Two Trump Appellate Judges Halt Court’s Criminal Inquiry Into Defiant DOJ Officials

The decision avoids a historic showdown between the White House and the courts — but also empowers the president’s flex of executive authority.

 Immigration and Customs Enforcement agent.
A U.S. Immigration and Customs Enforcement field officer director listens during a briefing. Alex Brandon/AP

Trump administration officials will be spared criminal contempt proceedings after they ignored the D.C. chief federal judge’s orders to turn around planes full of migrants headed for a terrorist prison in El Salvador.

On Friday, the federal appellate circuit in the nation’s capital halted Judge James Boasberg’s attempt to figure out whether top Trump officials lied to him when they put more than 200 migrants aboard Immigration and Customs Enforcement planes on March 15.

During a court hearing that Saturday evening, Department of Justice lawyers who’d already been briefed at agency headquarters about the deportations, according to a whistleblower’s letter to senators, feigned ignorance about the ongoing operation, even as Boasberg commanded them to halt the flights.

“Any plane containing these folks that is going to take off or is in the air needs to be returned to the United States,” Boasberg ordered. “However that’s accomplished, whether turning around a plane or not embarking anyone on the plane or those people covered by this on the plane, I leave to you. But this is something that you need to make sure is complied with immediately.”

But that wasn’t enough for Circuit Judge Gregory G. Katsas, who served as a White House lawyer during Trump’s first term until the president appointed him to the bench. In his concurrence on Friday, Katsas chalked up the episode to nothing more than a misunderstanding, faulting Boasberg for not being clear enough.

Katsas wrote that Boasberg’s temporary restraining order “was insufficiently clear to support criminal contempt,” reasoning that the written order that subsequently made it to the court docket “did not explain what constituted ‘removing’ class members.”

In their analysis, appellate judges also ignored a brewing scandal lurking in the background: a recent whistleblower’s revelation that a high-ranking Justice Department official had ordered prosecutors to defy any judge who tries to block the rushed deportations.

Those assertions, made by a prosecutor who was on that very team until he was fired, supported the idea that law enforcement officials were already dead set on flouting judicial orders when they planned the expedited and covert expulsion operation. The whistleblower, Erez Reuveni, claimed that Emil Bove — then the principal assistant deputy attorney general and a former Trump personal defense lawyer — had just one day earlier told staff that “DOJ would have to consider telling the courts, ‘Fuck you.’”

Reuveni has since been fired for insubordination. Trump recently made Bove a 3rd Circuit appeals judge with a lifetime appointment. And the nearly 230 migrants sent to El Salvador’s CECOT prison that weekend in March have been released to Venezuela.

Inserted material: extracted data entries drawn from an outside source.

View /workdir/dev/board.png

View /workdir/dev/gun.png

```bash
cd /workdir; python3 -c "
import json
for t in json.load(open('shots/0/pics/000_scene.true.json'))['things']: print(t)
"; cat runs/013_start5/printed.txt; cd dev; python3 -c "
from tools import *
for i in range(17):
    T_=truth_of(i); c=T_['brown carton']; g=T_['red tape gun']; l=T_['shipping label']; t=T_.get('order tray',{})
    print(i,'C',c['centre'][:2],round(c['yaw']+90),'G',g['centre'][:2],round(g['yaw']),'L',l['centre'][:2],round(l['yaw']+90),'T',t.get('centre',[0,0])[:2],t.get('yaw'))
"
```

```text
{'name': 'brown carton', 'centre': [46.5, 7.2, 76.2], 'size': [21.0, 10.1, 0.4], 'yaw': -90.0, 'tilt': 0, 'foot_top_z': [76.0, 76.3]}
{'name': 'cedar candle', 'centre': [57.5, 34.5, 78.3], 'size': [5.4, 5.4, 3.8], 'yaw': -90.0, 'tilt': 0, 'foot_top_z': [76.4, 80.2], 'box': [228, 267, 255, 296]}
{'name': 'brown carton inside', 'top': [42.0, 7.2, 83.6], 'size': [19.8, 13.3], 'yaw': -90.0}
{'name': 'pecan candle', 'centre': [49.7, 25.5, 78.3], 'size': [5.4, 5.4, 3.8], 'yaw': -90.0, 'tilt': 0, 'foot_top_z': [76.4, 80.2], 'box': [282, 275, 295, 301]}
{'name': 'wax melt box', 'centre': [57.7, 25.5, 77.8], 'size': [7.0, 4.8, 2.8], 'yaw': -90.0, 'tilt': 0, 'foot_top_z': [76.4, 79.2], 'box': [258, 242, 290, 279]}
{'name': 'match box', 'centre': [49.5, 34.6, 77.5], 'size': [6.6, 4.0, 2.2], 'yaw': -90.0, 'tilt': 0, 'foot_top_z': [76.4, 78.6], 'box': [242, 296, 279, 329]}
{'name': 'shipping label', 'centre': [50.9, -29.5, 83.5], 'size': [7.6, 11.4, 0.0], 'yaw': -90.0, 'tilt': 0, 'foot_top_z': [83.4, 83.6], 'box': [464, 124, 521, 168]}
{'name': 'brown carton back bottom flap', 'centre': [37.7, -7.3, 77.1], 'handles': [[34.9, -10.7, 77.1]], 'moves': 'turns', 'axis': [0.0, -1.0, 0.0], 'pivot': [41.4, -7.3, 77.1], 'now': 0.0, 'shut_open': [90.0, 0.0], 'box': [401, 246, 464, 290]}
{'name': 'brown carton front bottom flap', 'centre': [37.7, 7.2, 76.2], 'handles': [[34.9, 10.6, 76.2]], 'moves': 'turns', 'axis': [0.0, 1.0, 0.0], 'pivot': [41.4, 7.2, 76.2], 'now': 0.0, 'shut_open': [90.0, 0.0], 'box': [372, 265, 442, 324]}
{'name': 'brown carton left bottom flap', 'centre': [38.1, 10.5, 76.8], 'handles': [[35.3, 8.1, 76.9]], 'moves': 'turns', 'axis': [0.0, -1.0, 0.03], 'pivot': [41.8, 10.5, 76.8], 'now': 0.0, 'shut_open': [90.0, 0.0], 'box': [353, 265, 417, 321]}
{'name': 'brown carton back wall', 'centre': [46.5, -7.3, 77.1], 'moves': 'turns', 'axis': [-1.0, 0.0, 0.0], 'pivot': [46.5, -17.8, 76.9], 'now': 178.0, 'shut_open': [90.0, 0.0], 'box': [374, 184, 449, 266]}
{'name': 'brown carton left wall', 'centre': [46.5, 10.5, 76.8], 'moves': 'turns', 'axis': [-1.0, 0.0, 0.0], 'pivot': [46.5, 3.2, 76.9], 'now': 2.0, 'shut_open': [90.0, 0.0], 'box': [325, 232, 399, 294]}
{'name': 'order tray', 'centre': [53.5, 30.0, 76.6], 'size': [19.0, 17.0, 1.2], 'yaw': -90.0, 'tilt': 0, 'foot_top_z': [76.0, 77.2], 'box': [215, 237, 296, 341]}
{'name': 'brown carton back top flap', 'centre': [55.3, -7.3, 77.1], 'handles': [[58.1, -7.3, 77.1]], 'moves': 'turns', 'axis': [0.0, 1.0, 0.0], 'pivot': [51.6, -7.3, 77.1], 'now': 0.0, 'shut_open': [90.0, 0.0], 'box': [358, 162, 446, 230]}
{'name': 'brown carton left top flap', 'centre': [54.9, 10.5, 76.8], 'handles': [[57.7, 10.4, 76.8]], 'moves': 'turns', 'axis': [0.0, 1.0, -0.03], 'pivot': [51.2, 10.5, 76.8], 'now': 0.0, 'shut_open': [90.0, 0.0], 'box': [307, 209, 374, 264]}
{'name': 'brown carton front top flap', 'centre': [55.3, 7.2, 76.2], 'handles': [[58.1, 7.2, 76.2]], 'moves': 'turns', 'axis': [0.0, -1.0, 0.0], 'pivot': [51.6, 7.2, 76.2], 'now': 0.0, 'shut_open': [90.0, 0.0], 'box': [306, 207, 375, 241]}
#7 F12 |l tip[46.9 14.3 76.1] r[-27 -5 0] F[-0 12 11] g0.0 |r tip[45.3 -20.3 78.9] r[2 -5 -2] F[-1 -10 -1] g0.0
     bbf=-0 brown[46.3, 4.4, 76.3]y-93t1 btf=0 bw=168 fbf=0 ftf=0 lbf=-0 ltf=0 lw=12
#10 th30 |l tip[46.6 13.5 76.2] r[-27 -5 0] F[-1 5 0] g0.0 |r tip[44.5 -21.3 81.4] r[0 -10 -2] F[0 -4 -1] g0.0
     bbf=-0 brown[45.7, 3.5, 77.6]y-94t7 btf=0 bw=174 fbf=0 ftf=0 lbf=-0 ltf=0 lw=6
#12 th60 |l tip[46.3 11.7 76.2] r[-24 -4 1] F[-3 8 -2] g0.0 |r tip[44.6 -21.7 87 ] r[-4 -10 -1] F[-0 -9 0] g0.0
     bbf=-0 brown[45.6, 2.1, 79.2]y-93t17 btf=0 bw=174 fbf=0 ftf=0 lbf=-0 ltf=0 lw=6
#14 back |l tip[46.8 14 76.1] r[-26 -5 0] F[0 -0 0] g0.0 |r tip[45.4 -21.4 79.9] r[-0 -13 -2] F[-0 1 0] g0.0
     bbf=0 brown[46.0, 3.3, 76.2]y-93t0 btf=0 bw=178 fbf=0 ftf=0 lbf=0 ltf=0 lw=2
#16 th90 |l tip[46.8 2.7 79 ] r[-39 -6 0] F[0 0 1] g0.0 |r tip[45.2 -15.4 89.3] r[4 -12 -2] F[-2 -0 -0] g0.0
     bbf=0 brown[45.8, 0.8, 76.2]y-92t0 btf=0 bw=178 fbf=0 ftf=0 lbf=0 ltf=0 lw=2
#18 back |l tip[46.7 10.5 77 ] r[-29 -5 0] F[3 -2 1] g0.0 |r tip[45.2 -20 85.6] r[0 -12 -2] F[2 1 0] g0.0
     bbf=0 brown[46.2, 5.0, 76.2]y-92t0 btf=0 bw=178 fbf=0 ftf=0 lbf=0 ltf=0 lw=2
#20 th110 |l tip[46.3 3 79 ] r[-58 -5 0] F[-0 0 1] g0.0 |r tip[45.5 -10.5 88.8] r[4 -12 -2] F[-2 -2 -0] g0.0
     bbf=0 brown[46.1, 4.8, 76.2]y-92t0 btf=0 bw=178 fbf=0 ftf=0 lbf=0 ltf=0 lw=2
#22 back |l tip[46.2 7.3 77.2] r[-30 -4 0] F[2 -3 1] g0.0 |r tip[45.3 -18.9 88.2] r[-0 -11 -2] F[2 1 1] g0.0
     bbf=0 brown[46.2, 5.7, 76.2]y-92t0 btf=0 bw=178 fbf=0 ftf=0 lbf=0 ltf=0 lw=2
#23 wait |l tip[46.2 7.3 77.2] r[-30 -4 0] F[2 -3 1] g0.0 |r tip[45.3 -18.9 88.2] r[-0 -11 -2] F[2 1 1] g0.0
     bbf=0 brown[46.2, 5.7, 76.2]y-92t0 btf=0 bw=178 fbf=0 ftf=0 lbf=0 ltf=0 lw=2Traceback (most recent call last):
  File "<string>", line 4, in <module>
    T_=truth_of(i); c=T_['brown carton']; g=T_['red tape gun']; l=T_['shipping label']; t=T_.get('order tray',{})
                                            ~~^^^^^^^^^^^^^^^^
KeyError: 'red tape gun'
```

Circuit Judge Neomi Rao, another Trump appointee on the appellate panel, painted Boasberg’s attempts to get to the bottom of what happened as an “intrusion on the president’s foreign affairs authority.”

“The district court’s abuse of the contempt power is especially egregious because contempt proceedings against senior executive branch officials carry profound ‘separation of power[s] overtones’ that demand the most ‘sensitive judicial scrutiny,” she wrote, partially quoting a 1979 appellate case.

However, both Katsas and Rao acknowledged there was yet another reason fueling their reluctance to uncover what DOJ officials knew when they ignored Boasberg’s orders: what Rao called a “high stakes clash between the executive branch and a district court.”

“In sum, the district court’s show-cause order would provoke many grave conflicts between the judicial branch and the executive branch at its highest levels,” Katsas observed, noting that it’s a fight he’d rather avoid than have the courts “grapple unnecessarily with the difficult, contentious issues.”

The lone dissent in the appellate panel’s decision came Circuit Judge Cornelia Pillard, an Obama appointee who warned about the cost of quickly pouring cold water on the growing firestorm between the nation’s judiciary and the White House.

“The rule of law depends on obedience to judicial orders,” she wrote. “Our system of courts cannot long endure if disappointed litigants defy court orders with impunity rather than legally challenge them. That is why willful disobedience of a court order is punishable as criminal contempt.”

Pillard also made it a point to defend Boasberg, the District of Columbia’s chief federal judge, whom Trump has insulted as a “troublemaker and agitator” and called for his impeachment.

“The majority does an exemplary judge a grave disservice by overstepping its bounds to upend his effort to vindicate the judicial authority that is our shared trust,” Pillard wrote.